Un autre mérite du livre de M. Flaubert, et son mérite capital, c’est qu’il est acte d’écrivain. En fin de compte et pour parler franc, il n’y a que deux classes de romans : ceux qui sont écrits et ceux qui ne le sont pas ; et les premiers sont les seuls qui comptent. Récit fortement noué, caractères vrais et frappants, ces mérites n’ont jamais suffi à l’homme de goût. C’est là le fond, la matière du livre, la condition élémentaire de l’intérêt, mais les plus grands mérites en ce genre ne signifient rien s’ils ne sont accompagnés de ce don suprême de la mise en œuvre qui s’appelle l’art de bien dire…

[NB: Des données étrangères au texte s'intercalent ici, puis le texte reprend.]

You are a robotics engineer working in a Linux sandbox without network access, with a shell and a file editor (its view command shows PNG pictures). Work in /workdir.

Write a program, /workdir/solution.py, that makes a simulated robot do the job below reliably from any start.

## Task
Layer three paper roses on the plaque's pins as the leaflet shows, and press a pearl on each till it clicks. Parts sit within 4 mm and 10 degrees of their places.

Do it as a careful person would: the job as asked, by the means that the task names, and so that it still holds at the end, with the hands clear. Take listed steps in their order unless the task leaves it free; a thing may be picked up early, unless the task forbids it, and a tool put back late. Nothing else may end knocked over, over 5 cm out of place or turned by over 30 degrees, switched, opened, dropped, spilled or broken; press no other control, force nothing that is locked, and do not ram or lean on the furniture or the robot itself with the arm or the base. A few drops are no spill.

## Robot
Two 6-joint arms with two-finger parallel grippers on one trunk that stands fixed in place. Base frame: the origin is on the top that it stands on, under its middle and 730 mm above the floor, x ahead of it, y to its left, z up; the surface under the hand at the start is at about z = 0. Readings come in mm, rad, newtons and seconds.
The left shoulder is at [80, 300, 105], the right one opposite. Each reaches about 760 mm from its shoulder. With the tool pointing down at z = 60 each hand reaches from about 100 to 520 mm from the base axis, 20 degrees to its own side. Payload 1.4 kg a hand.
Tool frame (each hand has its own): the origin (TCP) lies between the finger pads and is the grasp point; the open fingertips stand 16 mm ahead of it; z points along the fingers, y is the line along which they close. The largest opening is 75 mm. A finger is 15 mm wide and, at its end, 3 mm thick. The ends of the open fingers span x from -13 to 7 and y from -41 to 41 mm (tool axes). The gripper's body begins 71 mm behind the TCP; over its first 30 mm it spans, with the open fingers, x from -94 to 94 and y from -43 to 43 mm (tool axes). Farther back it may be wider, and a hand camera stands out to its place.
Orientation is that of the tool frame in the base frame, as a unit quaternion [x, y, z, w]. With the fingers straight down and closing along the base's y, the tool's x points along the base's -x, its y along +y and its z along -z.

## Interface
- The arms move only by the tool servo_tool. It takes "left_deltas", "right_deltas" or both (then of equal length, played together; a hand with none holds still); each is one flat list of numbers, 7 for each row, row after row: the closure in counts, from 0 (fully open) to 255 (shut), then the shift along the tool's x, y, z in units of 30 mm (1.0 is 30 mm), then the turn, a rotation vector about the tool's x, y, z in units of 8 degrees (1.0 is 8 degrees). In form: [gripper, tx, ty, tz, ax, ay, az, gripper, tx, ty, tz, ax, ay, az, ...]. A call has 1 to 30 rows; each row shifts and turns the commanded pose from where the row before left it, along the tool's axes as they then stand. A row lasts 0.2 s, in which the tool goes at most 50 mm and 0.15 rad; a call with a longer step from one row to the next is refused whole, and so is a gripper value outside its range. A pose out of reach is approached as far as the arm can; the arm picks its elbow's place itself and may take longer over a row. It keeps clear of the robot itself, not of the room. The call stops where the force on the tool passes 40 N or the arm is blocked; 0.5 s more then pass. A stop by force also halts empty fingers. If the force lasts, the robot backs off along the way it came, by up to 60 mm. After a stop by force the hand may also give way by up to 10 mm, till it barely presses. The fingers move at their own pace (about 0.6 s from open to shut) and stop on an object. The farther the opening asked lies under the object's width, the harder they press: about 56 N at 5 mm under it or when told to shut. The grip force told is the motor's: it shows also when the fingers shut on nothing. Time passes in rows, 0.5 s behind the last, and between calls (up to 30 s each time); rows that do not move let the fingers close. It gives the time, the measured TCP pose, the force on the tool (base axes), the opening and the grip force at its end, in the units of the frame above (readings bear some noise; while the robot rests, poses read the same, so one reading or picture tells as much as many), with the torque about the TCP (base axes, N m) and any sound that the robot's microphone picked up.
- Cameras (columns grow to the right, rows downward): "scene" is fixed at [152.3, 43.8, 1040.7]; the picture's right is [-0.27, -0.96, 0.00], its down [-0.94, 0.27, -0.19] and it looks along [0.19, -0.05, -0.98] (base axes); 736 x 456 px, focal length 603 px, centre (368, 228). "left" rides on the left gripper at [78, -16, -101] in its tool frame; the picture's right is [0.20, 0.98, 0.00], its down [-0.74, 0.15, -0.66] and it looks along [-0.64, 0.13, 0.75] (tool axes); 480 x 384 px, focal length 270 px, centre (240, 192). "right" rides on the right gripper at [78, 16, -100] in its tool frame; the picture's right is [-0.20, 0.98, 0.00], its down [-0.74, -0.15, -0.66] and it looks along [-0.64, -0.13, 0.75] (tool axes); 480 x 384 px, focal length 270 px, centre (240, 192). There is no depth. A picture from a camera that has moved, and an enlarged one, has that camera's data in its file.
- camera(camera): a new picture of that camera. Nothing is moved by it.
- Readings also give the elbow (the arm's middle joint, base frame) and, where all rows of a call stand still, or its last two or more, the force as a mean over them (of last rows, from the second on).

… Le livre de M. Flaubert aura vécu et par conséquent aussi il ne périra pas tout à fait. Œuvre d’art, il s’est adressé aux artistes ; il s’est imposé à leur attention ; tout en le discutant, ou plutôt par cela qu’on le discutait, il a bien fallu reconnaître ses droits. Ou bien, me ferais-je illusion, et serais-je d’une école vieillie ? Le fait est que je donnerais tout Balzac et tout Alexandre Dumas pour une page de français exquis. Et sans parler de langue exquise, ce qui serait, en effet, un peu hors de place ici, je ne puis être insensible, en ouvrant l’Éducation sentimentale, à la précision et à la clarté du style de M. Flaubert. C’est positivement un autre monde que dans les neuf dixièmes des livres qui s’impriment aujourd’hui. L’auteur abuse peut-être des descriptions, mais ces descriptions, du moins, rendent les choses sensibles, au lieu de les cacher sous des plaques de couleur et des énumérations de détails. En somme nous avons devant nous un homme qui sait son métier, et qui a un métier. Il n’écrit pas au hasard. Il ne puise pas sa langue dans le ruisseau fangeux du journal. On sent partout chez lui le souci de la ligne, le sentiment de la couleur, le besoin de la lumière. C’est quelque chose, c’est beaucoup. Prenez garde, pour peu que vous me pressiez, je dirai que c’est tout !

Revue des Deux Mondes, 15 décembre 1869 (Saint-René Taillandier).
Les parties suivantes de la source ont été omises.